Rail Guthrie: Applause for Steamboat’s reluctance to ‘rubber stamp’ housing project | SteamboatToday.com

Rail Guthrie: Applause for Steamboat’s reluctance to ‘rubber stamp’ housing project

I'm confused sometimes the Steamboat Pilot & Today appears to be neutral on development and others pro. The Bynn Grey development seems to fall in the pro column — now.

It's always heartening to see cities do their homework and question developers extensively on their plans to improve any city's needs for housing. I applaud Steamboat's reluctance to rubber stamp Brynn Grey's offerings without getting some concrete assurance (upfront funds) that the end result will greatly benefit the town's needs.

Look at who benefits most.
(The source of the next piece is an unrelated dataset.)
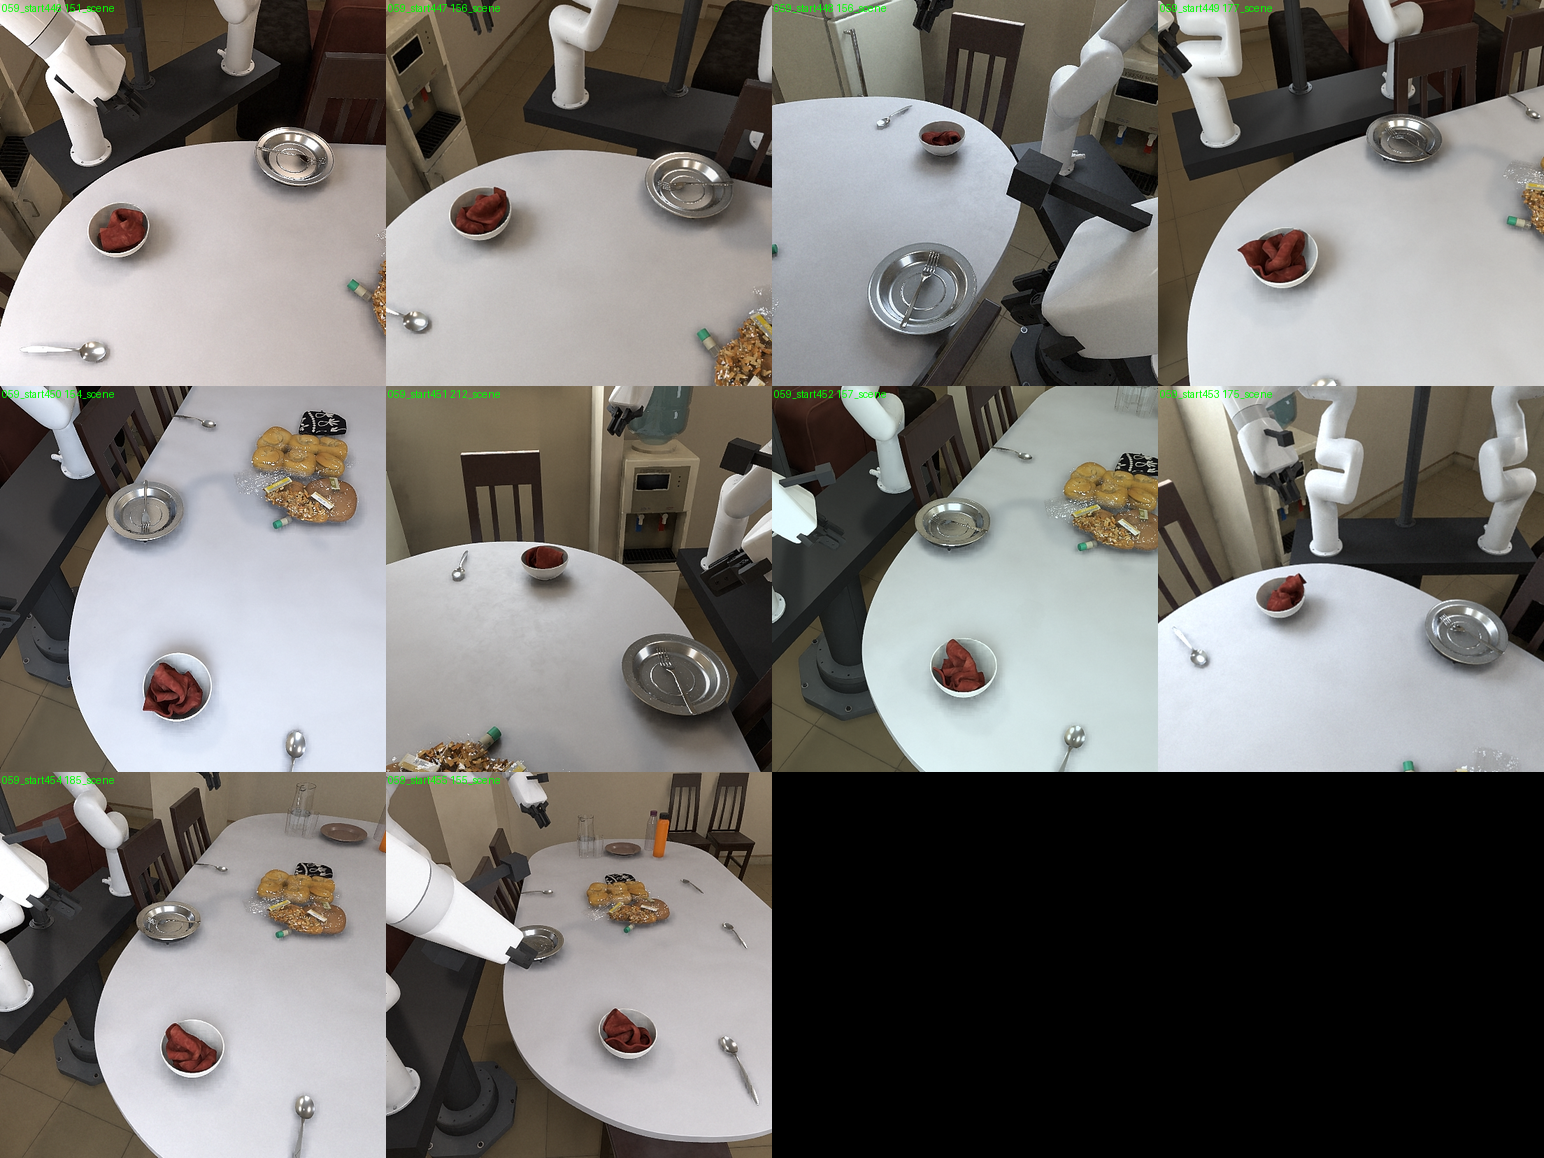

Will the workers in Steamboat who earn $20,000 to $60,000 a year be able to afford one of these homes? Will the infrastructure required put an unintentional burden on the city's roads, schools and water supply?

Developers are quick to ally the concerns of citizens that all has been accounted for and no town will then have to come in and subsidize the company in order to complete the project.

I can offer countless, thousands of examples of unanswered promises from my previous state. Once they turn the first shovel full of dirt, there's no going back — just forge ahead and hope for the best.

I know this sounds anti-development — I know Steamboat and Aspen and all the ski towns are in similar situations. Work forces who cannot find living conditions where they work and are forced to affordable outlying areas such as Milner, Craig, Oak Creek.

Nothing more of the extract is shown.